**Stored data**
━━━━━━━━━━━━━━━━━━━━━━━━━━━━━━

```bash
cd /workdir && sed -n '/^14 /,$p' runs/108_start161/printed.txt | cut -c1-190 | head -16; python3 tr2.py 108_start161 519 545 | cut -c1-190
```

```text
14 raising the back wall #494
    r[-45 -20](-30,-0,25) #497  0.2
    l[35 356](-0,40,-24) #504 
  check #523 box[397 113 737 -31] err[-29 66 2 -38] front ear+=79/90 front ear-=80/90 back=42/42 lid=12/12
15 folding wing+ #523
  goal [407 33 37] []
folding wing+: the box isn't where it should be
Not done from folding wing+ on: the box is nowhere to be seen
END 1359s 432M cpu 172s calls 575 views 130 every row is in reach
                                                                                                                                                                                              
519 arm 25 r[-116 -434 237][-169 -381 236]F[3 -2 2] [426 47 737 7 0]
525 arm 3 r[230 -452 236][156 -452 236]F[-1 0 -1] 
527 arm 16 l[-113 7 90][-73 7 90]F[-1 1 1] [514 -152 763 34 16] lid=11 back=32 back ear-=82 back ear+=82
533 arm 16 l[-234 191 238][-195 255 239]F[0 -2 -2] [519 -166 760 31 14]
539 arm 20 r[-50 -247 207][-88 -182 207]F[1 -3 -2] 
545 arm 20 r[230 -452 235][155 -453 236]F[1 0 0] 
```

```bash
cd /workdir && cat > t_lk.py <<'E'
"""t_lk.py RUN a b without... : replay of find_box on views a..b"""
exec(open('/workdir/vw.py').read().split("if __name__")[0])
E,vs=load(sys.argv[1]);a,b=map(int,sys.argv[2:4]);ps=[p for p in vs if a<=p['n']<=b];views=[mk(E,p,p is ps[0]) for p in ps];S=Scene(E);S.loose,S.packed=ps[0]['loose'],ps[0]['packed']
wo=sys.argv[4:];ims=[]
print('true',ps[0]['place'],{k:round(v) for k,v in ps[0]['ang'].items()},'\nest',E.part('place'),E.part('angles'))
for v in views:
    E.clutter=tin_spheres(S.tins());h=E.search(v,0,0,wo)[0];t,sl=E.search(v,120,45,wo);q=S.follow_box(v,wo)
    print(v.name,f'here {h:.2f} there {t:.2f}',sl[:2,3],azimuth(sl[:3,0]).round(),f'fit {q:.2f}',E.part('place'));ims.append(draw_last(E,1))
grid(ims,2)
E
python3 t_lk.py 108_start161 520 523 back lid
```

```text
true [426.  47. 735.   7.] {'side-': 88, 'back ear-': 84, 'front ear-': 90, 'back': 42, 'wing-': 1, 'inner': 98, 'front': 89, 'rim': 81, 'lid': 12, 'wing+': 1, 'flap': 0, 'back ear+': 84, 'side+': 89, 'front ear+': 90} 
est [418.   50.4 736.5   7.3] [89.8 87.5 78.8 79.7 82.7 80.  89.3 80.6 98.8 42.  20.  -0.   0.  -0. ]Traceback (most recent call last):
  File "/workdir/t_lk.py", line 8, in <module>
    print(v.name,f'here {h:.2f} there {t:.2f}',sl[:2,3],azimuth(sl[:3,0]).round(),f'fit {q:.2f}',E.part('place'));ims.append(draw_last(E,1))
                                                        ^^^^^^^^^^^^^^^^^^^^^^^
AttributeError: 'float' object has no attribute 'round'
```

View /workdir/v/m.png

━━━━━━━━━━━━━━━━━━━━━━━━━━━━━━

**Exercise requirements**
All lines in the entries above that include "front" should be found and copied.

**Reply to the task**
  check #523 box[397 113 737 -31] err[-29 66 2 -38] front ear+=79/90 front ear-=80/90 back=42/42 lid=12/12
true [426.  47. 735.   7.] {'side-': 88, 'back ear-': 84, 'front ear-': 90, 'back': 42, 'wing-': 1, 'inner': 98, 'front': 89, 'rim': 81, 'lid': 12, 'wing+': 1, 'flap': 0, 'back ear+': 84, 'side+': 89, 'front ear+': 90} 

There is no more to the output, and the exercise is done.